History tells us that dawning technologies, especially the more powerful ones, commonly provoke these divergent expectations. In his fascinating new book, The Information, James Gleick documents this with technologies from the telegraph and the telephone to the internet. Initial euphoria gives way to fear and anxiety about information overload. But, like Kaku, he puts a positive spin on his subject with some convincing arguments in its favor.

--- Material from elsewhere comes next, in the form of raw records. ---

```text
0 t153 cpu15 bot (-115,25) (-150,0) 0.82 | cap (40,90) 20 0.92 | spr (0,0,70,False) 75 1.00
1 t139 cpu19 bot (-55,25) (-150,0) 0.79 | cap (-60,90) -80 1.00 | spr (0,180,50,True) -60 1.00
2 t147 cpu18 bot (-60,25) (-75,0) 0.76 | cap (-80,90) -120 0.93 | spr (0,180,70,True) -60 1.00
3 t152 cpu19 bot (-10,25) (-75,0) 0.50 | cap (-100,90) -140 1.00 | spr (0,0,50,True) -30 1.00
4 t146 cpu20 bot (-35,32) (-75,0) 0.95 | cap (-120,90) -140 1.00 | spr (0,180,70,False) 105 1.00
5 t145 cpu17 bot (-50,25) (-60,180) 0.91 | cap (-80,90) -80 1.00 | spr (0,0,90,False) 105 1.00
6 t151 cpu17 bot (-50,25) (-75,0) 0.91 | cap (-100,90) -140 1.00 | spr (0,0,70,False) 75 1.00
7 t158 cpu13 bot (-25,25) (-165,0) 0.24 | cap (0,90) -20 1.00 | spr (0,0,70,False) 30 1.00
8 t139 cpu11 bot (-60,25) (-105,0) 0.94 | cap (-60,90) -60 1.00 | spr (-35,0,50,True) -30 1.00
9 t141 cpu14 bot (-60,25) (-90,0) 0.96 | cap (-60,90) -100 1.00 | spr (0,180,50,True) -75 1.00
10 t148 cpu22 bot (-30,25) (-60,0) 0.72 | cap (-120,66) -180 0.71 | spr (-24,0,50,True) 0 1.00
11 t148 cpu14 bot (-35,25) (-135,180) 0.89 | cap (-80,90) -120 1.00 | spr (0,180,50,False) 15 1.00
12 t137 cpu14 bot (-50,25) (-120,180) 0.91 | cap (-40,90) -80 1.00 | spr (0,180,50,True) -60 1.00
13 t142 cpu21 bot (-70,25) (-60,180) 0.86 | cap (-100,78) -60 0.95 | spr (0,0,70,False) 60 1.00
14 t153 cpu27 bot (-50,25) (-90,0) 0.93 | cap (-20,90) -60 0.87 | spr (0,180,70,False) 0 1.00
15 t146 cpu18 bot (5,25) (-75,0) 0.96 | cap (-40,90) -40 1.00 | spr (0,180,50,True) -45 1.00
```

These divergent visions seem particularly pronounced in the case of nanotechnology, even though scientists and engineers have barely scratched the surface of its possibilities. Let me suggest one reason for this. Unlike any other technology to date, nanotechnology operates exclusively in the atomic realm. At the level of the ultra-ultra-small, everything is strange and mysterious. In a 1959 talk titled “There’s Plenty of Room at the Bottom,” generally recognized as the founding vision for nanotechnology without naming it as such, physicist Richard Feynman described some of the strange, commonsense-defying physics that comes into play. In addition to very short-range electrical forces that cause atoms to hew to one another in strange ways, there are the overriding laws of quantum mechanics that take charge at the nano level. It’s a bizarre world of ultimate uncertainty where particles can be in two places and two states at once or even disappear and then reappear someplace else. Feynman once observed that quantum mechanics “describes nature as absurd from the point of view of common sense.” [1] A mysterious world indeed, where it seems anything can happen.

It is a measure of the potential and newness of the technology that the public knows of it mainly through fiction and films. To explore today’s nano reality, though, we recently participated in NanoDays 2011, a nationwide festival of educational programs about nanoscale science and engineering. In the Lemelson Center’s Spark!Lab, our hands-on invention space, visitors of all ages learned about nanotechnology through activities that ranged from measuring their height in nanometers to building a giant model of a carbon nanotube entirely from balloons. At the Lemelson Center, we believe that the tiniest spark of an idea can have widespread impact on everyday life, and with these activities, we sought to fire the imaginations of young people about nanotechnology, without overstating its promises or its dangers.

Art Molella is Jerome and Dorothy Lemelson Director of the Lemelson Center for the Study of Invention and Innovation at the National Museum of American History.

1 Feynman is quoted in Michio Kaku, Parallel Worlds: A Journey through Creation, Higher Dimensions, and the Future of the Cosmos (New York: Anchor Books, 2006), p. 157.